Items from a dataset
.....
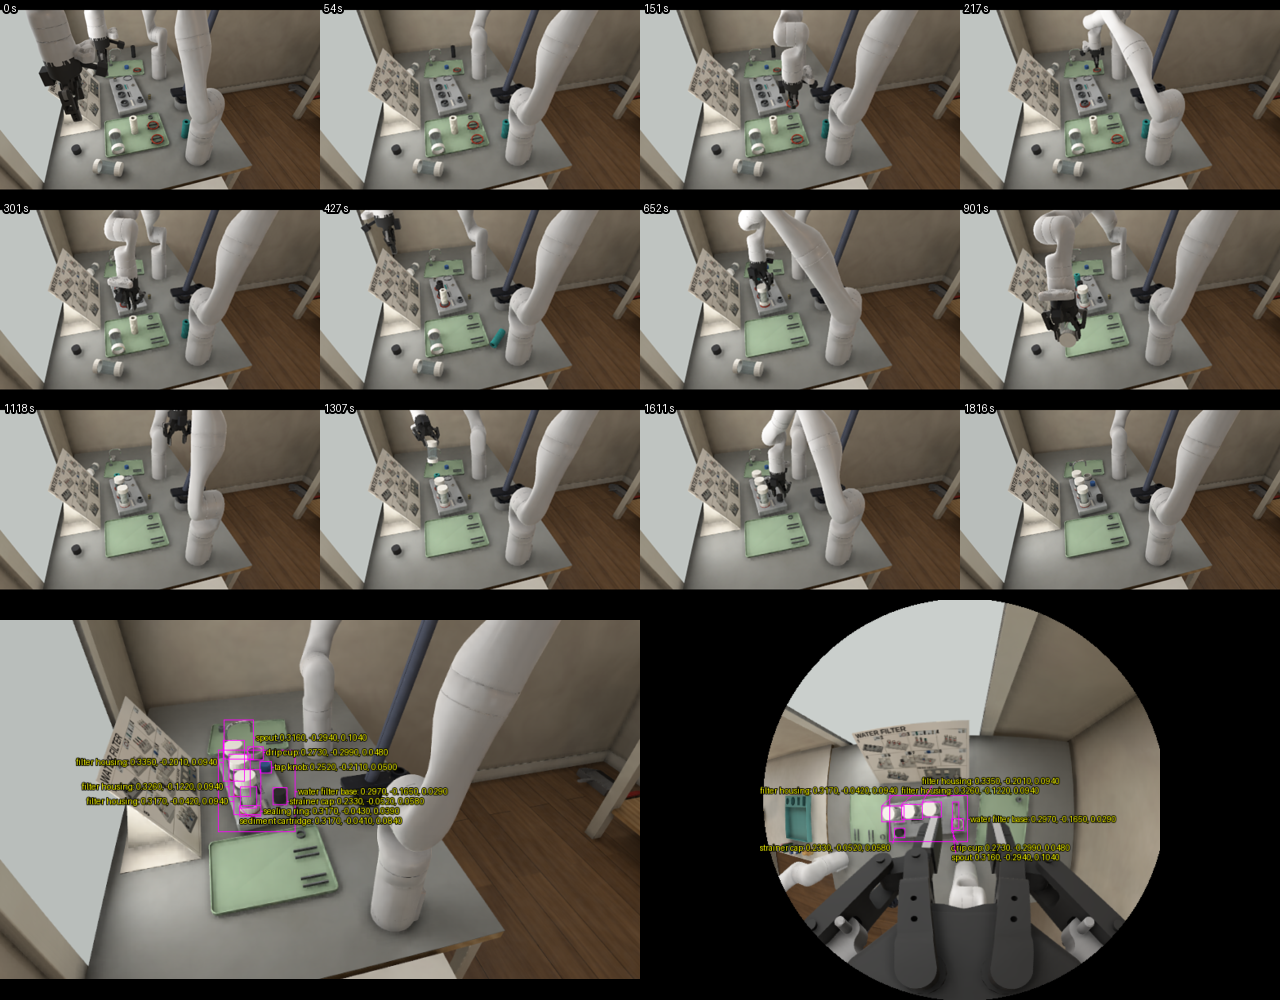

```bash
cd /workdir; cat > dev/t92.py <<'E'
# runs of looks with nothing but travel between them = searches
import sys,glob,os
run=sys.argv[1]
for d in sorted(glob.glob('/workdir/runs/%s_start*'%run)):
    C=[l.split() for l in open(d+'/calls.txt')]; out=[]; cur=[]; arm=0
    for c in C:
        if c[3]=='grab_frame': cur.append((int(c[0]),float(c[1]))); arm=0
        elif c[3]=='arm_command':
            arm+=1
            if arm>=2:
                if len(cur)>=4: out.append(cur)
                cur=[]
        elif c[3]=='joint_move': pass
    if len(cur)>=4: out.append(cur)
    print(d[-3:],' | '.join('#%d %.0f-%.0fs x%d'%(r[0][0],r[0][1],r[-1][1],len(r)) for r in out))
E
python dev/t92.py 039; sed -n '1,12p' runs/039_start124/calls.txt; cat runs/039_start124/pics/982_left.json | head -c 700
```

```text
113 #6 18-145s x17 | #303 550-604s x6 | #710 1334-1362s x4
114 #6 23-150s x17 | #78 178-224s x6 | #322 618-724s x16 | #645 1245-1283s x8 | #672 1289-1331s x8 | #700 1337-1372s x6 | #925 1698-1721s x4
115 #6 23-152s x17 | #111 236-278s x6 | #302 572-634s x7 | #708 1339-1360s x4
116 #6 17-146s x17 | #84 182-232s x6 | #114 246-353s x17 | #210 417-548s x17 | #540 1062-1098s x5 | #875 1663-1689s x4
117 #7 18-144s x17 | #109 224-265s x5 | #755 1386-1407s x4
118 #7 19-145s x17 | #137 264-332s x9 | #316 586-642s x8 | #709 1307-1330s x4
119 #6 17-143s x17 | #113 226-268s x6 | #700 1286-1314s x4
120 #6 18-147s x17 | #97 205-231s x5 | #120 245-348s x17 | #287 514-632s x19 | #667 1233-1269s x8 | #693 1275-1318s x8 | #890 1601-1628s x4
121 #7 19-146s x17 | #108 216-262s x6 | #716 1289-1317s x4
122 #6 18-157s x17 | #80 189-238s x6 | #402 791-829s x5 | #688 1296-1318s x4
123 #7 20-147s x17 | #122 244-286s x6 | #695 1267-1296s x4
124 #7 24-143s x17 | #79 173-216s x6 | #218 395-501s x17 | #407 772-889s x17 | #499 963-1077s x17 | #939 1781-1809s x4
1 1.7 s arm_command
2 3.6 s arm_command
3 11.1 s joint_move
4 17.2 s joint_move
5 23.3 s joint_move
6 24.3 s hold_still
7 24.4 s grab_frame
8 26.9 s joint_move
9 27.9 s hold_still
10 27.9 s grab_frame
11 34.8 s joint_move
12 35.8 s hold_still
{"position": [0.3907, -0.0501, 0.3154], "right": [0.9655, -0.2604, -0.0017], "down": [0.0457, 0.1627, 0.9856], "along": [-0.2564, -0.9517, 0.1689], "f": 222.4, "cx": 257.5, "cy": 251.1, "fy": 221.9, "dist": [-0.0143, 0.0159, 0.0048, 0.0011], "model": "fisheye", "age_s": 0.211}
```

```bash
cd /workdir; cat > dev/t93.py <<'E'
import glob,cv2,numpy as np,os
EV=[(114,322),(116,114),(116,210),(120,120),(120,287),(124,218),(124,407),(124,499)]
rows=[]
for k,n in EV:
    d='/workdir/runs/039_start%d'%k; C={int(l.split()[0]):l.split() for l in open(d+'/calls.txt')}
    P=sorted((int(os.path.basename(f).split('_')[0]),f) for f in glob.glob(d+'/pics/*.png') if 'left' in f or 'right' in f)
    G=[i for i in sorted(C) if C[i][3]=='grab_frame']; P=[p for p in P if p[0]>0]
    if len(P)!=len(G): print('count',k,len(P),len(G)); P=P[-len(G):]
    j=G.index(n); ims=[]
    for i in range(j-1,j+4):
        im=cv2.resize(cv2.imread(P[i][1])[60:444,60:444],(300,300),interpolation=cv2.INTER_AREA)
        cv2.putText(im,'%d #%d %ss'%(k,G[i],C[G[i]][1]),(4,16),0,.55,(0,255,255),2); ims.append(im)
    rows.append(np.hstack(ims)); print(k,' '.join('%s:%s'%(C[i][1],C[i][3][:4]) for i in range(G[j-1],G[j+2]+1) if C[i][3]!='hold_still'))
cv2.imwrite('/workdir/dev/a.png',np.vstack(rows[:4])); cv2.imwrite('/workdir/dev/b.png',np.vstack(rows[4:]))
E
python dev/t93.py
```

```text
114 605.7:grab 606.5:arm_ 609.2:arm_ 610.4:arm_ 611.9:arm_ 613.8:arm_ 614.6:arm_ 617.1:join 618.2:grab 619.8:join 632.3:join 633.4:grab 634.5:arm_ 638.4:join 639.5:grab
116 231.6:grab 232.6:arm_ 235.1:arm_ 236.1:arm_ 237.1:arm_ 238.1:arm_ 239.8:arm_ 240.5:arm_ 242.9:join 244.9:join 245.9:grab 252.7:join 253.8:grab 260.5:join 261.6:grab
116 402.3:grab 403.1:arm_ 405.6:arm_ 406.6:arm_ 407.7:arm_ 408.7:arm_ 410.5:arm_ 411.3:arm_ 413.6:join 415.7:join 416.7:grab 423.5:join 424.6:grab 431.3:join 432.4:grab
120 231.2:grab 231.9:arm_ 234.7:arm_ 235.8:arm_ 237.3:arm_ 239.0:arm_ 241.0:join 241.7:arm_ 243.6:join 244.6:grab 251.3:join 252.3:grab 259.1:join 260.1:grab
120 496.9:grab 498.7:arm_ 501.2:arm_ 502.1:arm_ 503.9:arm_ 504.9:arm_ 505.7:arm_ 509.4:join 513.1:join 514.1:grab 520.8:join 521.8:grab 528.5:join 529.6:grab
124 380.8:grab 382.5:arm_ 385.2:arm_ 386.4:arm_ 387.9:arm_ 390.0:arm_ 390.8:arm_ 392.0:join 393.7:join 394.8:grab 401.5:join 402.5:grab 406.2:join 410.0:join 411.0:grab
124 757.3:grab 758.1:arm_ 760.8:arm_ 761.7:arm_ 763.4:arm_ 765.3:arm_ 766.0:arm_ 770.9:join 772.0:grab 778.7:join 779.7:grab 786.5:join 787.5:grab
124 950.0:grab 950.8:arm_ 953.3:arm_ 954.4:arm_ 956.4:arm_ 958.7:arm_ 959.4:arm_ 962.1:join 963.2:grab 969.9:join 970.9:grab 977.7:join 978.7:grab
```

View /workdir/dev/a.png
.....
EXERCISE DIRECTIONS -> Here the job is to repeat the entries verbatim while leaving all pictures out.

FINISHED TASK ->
```bash
cd /workdir; cat > dev/t92.py <<'E'
# runs of looks with nothing but travel between them = searches
import sys,glob,os
run=sys.argv[1]
for d in sorted(glob.glob('/workdir/runs/%s_start*'%run)):
    C=[l.split() for l in open(d+'/calls.txt')]; out=[]; cur=[]; arm=0
    for c in C:
        if c[3]=='grab_frame': cur.append((int(c[0]),float(c[1]))); arm=0
        elif c[3]=='arm_command':
            arm+=1
            if arm>=2:
                if len(cur)>=4: out.append(cur)
                cur=[]
        elif c[3]=='joint_move': pass
    if len(cur)>=4: out.append(cur)
    print(d[-3:],' | '.join('#%d %.0f-%.0fs x%d'%(r[0][0],r[0][1],r[-1][1],len(r)) for r in out))
E
python dev/t92.py 039; sed -n '1,12p' runs/039_start124/calls.txt; cat runs/039_start124/pics/982_left.json | head -c 700
```

```text
113 #6 18-145s x17 | #303 550-604s x6 | #710 1334-1362s x4
114 #6 23-150s x17 | #78 178-224s x6 | #322 618-724s x16 | #645 1245-1283s x8 | #672 1289-1331s x8 | #700 1337-1372s x6 | #925 1698-1721s x4
115 #6 23-152s x17 | #111 236-278s x6 | #302 572-634s x7 | #708 1339-1360s x4
116 #6 17-146s x17 | #84 182-232s x6 | #114 246-353s x17 | #210 417-548s x17 | #540 1062-1098s x5 | #875 1663-1689s x4
117 #7 18-144s x17 | #109 224-265s x5 | #755 1386-1407s x4
118 #7 19-145s x17 | #137 264-332s x9 | #316 586-642s x8 | #709 1307-1330s x4
119 #6 17-143s x17 | #113 226-268s x6 | #700 1286-1314s x4
120 #6 18-147s x17 | #97 205-231s x5 | #120 245-348s x17 | #287 514-632s x19 | #667 1233-1269s x8 | #693 1275-1318s x8 | #890 1601-1628s x4
121 #7 19-146s x17 | #108 216-262s x6 | #716 1289-1317s x4
122 #6 18-157s x17 | #80 189-238s x6 | #402 791-829s x5 | #688 1296-1318s x4
123 #7 20-147s x17 | #122 244-286s x6 | #695 1267-1296s x4
124 #7 24-143s x17 | #79 173-216s x6 | #218 395-501s x17 | #407 772-889s x17 | #499 963-1077s x17 | #939 1781-1809s x4
1 1.7 s arm_command
2 3.6 s arm_command
3 11.1 s joint_move
4 17.2 s joint_move
5 23.3 s joint_move
6 24.3 s hold_still
7 24.4 s grab_frame
8 26.9 s joint_move
9 27.9 s hold_still
10 27.9 s grab_frame
11 34.8 s joint_move
12 35.8 s hold_still
{"position": [0.3907, -0.0501, 0.3154], "right": [0.9655, -0.2604, -0.0017], "down": [0.0457, 0.1627, 0.9856], "along": [-0.2564, -0.9517, 0.1689], "f": 222.4, "cx": 257.5, "cy": 251.1, "fy": 221.9, "dist": [-0.0143, 0.0159, 0.0048, 0.0011], "model": "fisheye", "age_s": 0.211}
```

```bash
cd /workdir; cat > dev/t93.py <<'E'
import glob,cv2,numpy as np,os
EV=[(114,322),(116,114),(116,210),(120,120),(120,287),(124,218),(124,407),(124,499)]
rows=[]
for k,n in EV:
    d='/workdir/runs/039_start%d'%k; C={int(l.split()[0]):l.split() for l in open(d+'/calls.txt')}
    P=sorted((int(os.path.basename(f).split('_')[0]),f) for f in glob.glob(d+'/pics/*.png') if 'left' in f or 'right' in f)
    G=[i for i in sorted(C) if C[i][3]=='grab_frame']; P=[p for p in P if p[0]>0]
    if len(P)!=len(G): print('count',k,len(P),len(G)); P=P[-len(G):]
    j=G.index(n); ims=[]
    for i in range(j-1,j+4):
        im=cv2.resize(cv2.imread(P[i][1])[60:444,60:444],(300,300),interpolation=cv2.INTER_AREA)
        cv2.putText(im,'%d #%d %ss'%(k,G[i],C[G[i]][1]),(4,16),0,.55,(0,255,255),2); ims.append(im)
    rows.append(np.hstack(ims)); print(k,' '.join('%s:%s'%(C[i][1],C[i][3][:4]) for i in range(G[j-1],G[j+2]+1) if C[i][3]!='hold_still'))
cv2.imwrite('/workdir/dev/a.png',np.vstack(rows[:4])); cv2.imwrite('/workdir/dev/b.png',np.vstack(rows[4:]))
E
python dev/t93.py
```

```text
114 605.7:grab 606.5:arm_ 609.2:arm_ 610.4:arm_ 611.9:arm_ 613.8:arm_ 614.6:arm_ 617.1:join 618.2:grab 619.8:join 632.3:join 633.4:grab 634.5:arm_ 638.4:join 639.5:grab
116 231.6:grab 232.6:arm_ 235.1:arm_ 236.1:arm_ 237.1:arm_ 238.1:arm_ 239.8:arm_ 240.5:arm_ 242.9:join 244.9:join 245.9:grab 252.7:join 253.8:grab 260.5:join 261.6:grab
116 402.3:grab 403.1:arm_ 405.6:arm_ 406.6:arm_ 407.7:arm_ 408.7:arm_ 410.5:arm_ 411.3:arm_ 413.6:join 415.7:join 416.7:grab 423.5:join 424.6:grab 431.3:join 432.4:grab
120 231.2:grab 231.9:arm_ 234.7:arm_ 235.8:arm_ 237.3:arm_ 239.0:arm_ 241.0:join 241.7:arm_ 243.6:join 244.6:grab 251.3:join 252.3:grab 259.1:join 260.1:grab
120 496.9:grab 498.7:arm_ 501.2:arm_ 502.1:arm_ 503.9:arm_ 504.9:arm_ 505.7:arm_ 509.4:join 513.1:join 514.1:grab 520.8:join 521.8:grab 528.5:join 529.6:grab
124 380.8:grab 382.5:arm_ 385.2:arm_ 386.4:arm_ 387.9:arm_ 390.0:arm_ 390.8:arm_ 392.0:join 393.7:join 394.8:grab 401.5:join 402.5:grab 406.2:join 410.0:join 411.0:grab
124 757.3:grab 758.1:arm_ 760.8:arm_ 761.7:arm_ 763.4:arm_ 765.3:arm_ 766.0:arm_ 770.9:join 772.0:grab 778.7:join 779.7:grab 786.5:join 787.5:grab
124 950.0:grab 950.8:arm_ 953.3:arm_ 954.4:arm_ 956.4:arm_ 958.7:arm_ 959.4:arm_ 962.1:join 963.2:grab 969.9:join 970.9:grab 977.7:join 978.7:grab
```

View /workdir/dev/a.png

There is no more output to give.